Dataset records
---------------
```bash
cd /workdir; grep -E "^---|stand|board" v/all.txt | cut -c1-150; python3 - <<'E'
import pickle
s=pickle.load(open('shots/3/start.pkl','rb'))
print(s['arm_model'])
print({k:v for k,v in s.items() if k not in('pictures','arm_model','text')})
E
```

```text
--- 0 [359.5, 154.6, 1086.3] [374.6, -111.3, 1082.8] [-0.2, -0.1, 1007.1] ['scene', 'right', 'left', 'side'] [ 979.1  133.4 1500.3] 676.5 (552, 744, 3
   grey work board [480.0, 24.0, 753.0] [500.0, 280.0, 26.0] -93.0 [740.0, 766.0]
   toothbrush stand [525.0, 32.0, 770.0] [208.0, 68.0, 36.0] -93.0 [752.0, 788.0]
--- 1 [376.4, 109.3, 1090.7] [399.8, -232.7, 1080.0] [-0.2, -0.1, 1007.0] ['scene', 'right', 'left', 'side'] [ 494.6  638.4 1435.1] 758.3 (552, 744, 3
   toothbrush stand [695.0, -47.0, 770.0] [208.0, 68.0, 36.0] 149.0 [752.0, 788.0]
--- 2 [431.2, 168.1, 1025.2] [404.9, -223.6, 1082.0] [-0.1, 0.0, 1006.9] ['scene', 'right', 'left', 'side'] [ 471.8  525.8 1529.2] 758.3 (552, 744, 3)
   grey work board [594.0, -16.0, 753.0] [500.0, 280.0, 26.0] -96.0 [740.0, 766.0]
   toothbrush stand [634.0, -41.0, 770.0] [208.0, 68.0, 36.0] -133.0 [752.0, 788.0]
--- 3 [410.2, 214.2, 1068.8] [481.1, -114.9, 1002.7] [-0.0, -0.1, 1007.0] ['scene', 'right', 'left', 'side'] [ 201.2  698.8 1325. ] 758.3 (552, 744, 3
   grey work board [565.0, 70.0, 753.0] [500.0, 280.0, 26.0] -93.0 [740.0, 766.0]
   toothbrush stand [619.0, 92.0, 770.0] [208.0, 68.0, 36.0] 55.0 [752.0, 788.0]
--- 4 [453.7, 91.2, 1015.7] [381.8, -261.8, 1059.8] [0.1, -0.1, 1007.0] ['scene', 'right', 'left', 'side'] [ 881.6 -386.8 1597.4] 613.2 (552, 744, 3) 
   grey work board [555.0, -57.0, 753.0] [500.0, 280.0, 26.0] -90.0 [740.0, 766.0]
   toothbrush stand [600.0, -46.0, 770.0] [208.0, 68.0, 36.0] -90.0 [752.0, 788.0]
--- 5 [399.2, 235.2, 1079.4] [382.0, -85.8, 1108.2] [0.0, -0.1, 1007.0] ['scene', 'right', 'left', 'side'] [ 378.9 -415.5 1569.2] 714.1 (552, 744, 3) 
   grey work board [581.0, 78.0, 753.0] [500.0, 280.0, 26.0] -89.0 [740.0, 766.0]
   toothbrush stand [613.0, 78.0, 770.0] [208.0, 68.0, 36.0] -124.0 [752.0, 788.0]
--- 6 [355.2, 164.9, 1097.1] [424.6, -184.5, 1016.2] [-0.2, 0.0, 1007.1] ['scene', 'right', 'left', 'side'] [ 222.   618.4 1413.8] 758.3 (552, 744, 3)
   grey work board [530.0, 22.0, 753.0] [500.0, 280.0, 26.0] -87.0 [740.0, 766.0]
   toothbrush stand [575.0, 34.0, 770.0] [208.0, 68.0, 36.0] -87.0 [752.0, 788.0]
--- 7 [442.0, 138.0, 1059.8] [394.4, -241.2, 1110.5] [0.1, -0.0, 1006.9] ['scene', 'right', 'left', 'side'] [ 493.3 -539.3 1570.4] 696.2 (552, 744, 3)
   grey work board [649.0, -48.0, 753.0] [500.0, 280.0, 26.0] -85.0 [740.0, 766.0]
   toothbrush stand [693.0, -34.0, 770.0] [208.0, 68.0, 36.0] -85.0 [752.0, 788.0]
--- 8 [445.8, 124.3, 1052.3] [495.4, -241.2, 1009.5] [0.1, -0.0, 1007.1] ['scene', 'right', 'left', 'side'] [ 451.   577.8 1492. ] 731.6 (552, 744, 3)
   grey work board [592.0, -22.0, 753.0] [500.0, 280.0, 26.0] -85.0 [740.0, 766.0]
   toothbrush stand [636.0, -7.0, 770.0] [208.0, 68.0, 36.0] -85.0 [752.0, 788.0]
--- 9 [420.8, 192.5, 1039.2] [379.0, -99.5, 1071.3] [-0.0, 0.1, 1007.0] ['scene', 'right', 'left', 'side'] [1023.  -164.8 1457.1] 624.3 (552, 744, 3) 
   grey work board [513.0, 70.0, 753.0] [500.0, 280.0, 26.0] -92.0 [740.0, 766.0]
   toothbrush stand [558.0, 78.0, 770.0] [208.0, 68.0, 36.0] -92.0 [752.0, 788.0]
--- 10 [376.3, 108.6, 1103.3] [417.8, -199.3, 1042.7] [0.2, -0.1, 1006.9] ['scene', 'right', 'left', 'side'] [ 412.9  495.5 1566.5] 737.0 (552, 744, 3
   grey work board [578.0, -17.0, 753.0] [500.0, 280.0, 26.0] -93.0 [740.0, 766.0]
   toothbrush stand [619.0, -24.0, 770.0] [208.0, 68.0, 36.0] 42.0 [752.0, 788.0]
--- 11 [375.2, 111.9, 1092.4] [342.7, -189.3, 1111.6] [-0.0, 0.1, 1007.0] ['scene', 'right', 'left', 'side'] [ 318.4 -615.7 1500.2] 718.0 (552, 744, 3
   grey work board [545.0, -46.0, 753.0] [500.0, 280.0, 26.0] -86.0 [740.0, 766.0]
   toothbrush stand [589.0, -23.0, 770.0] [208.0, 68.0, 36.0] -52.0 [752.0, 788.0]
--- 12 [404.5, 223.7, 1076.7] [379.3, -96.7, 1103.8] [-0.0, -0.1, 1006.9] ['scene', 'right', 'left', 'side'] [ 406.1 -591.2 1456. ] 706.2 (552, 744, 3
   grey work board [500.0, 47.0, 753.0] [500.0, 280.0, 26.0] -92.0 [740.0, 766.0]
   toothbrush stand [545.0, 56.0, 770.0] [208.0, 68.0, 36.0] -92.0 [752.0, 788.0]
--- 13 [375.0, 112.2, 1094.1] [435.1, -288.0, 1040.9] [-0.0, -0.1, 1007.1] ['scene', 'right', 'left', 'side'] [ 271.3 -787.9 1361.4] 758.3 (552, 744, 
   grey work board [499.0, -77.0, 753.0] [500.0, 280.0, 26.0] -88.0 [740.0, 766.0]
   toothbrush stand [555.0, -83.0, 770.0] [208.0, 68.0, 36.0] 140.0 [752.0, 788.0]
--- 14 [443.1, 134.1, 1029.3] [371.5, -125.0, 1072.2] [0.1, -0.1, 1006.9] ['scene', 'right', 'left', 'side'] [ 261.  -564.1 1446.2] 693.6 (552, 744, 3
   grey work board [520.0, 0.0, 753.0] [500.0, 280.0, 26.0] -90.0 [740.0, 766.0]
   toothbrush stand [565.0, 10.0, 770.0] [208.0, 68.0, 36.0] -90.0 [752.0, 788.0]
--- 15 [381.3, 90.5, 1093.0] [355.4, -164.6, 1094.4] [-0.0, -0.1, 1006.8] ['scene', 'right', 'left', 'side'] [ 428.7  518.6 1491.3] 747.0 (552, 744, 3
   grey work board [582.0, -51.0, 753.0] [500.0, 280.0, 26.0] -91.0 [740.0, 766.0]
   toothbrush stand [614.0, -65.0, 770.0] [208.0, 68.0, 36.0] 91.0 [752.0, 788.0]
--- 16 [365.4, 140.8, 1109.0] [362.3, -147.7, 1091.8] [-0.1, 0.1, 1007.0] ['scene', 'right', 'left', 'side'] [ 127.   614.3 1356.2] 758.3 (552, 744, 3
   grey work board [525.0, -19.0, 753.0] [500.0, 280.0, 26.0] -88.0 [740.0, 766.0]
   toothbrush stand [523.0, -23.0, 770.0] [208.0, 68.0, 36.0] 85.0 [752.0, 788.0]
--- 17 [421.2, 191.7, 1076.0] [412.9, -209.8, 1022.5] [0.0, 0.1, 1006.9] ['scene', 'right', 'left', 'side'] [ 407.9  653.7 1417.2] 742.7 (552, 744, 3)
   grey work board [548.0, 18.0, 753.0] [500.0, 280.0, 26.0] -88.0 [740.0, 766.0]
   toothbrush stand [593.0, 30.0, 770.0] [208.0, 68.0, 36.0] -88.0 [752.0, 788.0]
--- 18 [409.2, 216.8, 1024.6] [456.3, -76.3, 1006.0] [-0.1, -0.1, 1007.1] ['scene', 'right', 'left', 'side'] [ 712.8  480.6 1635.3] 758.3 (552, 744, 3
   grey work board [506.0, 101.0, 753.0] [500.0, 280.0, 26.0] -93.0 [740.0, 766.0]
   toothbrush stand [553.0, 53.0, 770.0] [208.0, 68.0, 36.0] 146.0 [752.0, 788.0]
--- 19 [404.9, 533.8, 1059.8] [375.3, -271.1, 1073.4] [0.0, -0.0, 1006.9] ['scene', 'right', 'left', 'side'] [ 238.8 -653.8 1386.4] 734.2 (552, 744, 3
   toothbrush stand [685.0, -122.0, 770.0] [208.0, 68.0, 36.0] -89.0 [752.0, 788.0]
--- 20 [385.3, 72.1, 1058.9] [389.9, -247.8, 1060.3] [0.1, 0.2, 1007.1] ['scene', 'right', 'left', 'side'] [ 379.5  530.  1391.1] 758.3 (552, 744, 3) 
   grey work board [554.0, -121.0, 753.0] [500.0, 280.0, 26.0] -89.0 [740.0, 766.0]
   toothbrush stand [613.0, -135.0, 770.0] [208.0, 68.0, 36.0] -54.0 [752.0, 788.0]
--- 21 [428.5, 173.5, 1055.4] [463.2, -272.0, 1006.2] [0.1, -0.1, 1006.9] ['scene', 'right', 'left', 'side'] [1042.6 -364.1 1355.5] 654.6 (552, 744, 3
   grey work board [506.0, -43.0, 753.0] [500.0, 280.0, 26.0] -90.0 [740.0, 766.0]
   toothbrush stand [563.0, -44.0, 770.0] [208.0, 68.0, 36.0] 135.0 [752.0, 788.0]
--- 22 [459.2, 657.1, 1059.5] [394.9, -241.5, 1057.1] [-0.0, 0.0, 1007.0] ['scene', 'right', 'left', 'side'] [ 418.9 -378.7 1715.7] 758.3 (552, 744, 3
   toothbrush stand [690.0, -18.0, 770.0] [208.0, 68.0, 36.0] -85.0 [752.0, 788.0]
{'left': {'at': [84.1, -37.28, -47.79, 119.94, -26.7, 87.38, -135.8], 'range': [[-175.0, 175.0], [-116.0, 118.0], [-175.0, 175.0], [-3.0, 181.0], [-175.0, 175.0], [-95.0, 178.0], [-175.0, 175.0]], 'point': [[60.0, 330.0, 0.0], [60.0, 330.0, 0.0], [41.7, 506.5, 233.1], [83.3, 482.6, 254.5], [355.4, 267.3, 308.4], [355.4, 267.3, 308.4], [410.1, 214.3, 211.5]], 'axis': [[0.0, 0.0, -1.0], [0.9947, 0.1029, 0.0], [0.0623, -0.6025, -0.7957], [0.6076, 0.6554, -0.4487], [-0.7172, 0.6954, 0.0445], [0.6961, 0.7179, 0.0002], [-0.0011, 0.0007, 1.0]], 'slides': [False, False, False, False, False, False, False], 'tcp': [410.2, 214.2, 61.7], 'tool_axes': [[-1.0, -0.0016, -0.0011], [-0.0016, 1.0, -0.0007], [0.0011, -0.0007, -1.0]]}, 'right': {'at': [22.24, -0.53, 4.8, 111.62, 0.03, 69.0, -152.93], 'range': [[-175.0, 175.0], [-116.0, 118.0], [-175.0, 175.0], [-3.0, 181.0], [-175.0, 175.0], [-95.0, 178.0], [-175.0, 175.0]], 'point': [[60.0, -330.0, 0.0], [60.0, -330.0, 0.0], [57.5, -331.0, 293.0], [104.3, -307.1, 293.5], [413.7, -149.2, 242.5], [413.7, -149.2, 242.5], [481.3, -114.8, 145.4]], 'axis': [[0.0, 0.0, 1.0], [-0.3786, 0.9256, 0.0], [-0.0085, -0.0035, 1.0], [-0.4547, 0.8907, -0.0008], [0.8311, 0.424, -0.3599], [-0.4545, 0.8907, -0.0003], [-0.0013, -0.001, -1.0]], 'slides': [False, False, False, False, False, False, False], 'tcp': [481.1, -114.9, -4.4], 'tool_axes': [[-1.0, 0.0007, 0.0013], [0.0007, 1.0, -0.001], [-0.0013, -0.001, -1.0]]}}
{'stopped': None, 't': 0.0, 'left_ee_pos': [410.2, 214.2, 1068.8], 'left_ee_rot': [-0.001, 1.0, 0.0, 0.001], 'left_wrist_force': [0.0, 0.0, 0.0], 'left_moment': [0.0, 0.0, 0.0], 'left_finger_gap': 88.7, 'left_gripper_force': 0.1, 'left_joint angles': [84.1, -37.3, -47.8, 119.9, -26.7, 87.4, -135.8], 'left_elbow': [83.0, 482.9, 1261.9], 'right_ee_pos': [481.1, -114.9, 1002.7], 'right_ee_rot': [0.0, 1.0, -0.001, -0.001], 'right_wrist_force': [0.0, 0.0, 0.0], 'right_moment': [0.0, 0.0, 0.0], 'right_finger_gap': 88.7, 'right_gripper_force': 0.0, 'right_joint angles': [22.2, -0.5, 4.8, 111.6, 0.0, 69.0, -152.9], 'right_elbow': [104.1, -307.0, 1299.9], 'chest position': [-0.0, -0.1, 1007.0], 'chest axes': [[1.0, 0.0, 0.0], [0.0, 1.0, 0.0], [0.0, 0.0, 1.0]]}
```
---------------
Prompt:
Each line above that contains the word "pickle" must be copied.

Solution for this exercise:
import pickle
s=pickle.load(open('shots/3/start.pkl','rb'))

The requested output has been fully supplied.